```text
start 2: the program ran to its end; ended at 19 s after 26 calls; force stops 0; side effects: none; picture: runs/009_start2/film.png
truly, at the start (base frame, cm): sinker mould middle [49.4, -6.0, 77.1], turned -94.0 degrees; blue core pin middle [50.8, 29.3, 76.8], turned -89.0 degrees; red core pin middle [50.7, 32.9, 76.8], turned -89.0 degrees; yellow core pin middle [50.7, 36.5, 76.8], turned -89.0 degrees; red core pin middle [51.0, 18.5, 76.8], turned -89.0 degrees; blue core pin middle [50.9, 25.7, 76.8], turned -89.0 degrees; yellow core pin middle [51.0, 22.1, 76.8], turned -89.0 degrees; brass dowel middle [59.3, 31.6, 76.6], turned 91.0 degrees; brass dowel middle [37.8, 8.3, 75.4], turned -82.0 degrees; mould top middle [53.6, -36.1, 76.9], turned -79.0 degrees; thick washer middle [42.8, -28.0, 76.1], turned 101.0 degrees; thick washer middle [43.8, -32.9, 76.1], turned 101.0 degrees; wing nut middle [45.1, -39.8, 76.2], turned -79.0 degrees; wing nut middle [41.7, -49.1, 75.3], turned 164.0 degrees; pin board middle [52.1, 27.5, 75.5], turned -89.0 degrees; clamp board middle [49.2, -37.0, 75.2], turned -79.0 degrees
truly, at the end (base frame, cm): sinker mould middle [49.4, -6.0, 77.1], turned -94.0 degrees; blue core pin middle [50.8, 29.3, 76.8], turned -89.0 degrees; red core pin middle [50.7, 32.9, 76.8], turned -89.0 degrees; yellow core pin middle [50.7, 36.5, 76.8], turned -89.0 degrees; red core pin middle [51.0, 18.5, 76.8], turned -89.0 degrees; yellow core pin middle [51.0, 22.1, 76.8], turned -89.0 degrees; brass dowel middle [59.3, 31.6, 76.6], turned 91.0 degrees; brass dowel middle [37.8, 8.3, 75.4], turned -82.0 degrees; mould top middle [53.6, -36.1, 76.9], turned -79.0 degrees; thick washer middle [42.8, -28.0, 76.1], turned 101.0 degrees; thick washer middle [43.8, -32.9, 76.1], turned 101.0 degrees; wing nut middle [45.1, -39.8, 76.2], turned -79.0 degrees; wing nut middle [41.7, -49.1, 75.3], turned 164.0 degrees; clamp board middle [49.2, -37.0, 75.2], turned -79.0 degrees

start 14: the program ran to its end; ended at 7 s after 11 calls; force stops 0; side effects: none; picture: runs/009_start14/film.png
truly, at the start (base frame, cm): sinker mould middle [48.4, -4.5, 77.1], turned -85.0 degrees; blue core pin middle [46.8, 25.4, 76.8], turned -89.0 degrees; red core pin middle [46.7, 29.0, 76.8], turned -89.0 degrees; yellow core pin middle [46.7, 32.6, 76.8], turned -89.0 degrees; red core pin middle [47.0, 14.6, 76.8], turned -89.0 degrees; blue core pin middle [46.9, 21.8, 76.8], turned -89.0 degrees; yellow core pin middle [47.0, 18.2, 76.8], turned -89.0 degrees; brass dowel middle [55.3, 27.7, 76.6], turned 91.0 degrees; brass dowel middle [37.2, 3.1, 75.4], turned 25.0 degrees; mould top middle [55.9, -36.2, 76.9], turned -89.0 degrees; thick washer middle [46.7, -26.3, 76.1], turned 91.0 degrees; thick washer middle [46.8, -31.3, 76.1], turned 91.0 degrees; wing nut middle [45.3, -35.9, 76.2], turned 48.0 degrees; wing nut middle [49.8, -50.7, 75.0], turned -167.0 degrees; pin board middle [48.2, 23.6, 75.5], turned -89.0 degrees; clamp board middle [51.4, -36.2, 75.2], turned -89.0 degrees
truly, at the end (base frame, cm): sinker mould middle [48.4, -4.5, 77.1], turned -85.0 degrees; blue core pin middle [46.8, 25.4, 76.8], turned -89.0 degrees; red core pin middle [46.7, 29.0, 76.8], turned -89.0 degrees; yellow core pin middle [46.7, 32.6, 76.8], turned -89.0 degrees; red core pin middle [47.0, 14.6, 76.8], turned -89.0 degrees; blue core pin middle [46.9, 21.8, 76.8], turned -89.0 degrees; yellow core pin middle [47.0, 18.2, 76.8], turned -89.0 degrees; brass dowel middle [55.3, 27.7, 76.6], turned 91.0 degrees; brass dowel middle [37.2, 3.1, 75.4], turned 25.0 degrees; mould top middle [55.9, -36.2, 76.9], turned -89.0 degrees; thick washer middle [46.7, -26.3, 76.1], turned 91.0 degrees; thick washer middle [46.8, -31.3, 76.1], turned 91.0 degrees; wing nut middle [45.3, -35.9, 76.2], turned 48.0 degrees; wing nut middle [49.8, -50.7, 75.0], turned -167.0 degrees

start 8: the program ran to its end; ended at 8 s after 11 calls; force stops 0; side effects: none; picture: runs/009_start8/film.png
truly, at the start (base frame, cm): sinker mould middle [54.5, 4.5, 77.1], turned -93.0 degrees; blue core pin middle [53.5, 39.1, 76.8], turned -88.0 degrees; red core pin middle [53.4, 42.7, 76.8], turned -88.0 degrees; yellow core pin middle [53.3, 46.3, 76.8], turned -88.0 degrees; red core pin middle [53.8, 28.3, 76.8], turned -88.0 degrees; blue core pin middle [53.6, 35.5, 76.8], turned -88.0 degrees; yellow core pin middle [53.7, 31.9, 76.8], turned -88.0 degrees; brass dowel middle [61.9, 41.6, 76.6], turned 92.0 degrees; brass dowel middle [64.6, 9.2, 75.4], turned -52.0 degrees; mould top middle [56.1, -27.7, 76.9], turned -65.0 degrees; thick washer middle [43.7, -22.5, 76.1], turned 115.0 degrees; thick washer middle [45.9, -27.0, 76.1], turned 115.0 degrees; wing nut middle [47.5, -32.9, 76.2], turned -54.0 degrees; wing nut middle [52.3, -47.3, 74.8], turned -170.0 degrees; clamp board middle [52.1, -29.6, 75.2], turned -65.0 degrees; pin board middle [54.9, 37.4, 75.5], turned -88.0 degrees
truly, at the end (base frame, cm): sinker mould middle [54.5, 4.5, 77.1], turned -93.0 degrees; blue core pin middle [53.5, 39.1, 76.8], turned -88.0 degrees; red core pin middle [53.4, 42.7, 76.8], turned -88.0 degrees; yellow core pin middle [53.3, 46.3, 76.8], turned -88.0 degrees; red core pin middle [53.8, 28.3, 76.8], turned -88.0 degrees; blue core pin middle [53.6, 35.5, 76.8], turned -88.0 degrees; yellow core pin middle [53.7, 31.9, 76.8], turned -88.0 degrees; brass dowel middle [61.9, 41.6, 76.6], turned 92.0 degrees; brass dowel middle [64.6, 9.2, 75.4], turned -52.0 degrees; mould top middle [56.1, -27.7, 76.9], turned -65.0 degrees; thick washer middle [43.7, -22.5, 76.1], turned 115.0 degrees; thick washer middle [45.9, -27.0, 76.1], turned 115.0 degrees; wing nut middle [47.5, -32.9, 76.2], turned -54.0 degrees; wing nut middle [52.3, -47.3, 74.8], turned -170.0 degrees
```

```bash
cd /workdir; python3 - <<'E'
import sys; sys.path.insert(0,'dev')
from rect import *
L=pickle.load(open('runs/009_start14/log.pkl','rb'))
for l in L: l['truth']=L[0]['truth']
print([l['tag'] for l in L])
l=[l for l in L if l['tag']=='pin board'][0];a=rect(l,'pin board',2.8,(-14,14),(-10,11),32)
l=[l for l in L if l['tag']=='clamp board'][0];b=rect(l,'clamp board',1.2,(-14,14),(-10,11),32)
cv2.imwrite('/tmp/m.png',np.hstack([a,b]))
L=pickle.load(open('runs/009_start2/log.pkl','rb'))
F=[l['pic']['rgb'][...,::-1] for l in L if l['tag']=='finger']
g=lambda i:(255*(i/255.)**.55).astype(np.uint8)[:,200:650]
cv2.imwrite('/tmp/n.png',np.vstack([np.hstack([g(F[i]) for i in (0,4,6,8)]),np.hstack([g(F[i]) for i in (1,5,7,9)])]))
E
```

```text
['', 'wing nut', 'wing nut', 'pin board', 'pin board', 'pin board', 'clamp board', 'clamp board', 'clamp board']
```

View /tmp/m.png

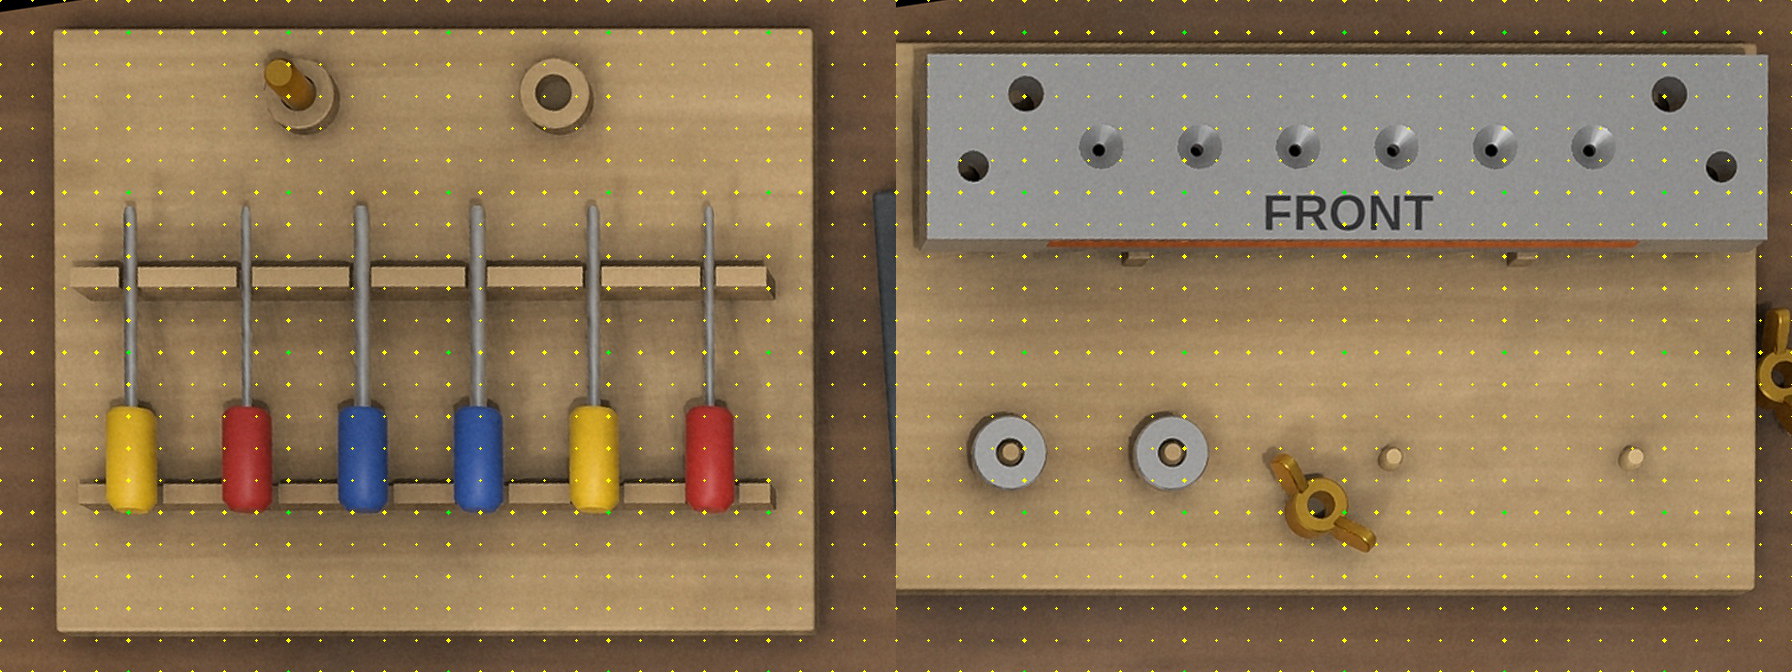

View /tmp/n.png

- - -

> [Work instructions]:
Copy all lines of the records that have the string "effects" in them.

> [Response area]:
start 2: the program ran to its end; ended at 19 s after 26 calls; force stops 0; side effects: none; picture: runs/009_start2/film.png
start 14: the program ran to its end; ended at 7 s after 11 calls; force stops 0; side effects: none; picture: runs/009_start14/film.png
start 8: the program ran to its end; ended at 8 s after 11 calls; force stops 0; side effects: none; picture: runs/009_start8/film.png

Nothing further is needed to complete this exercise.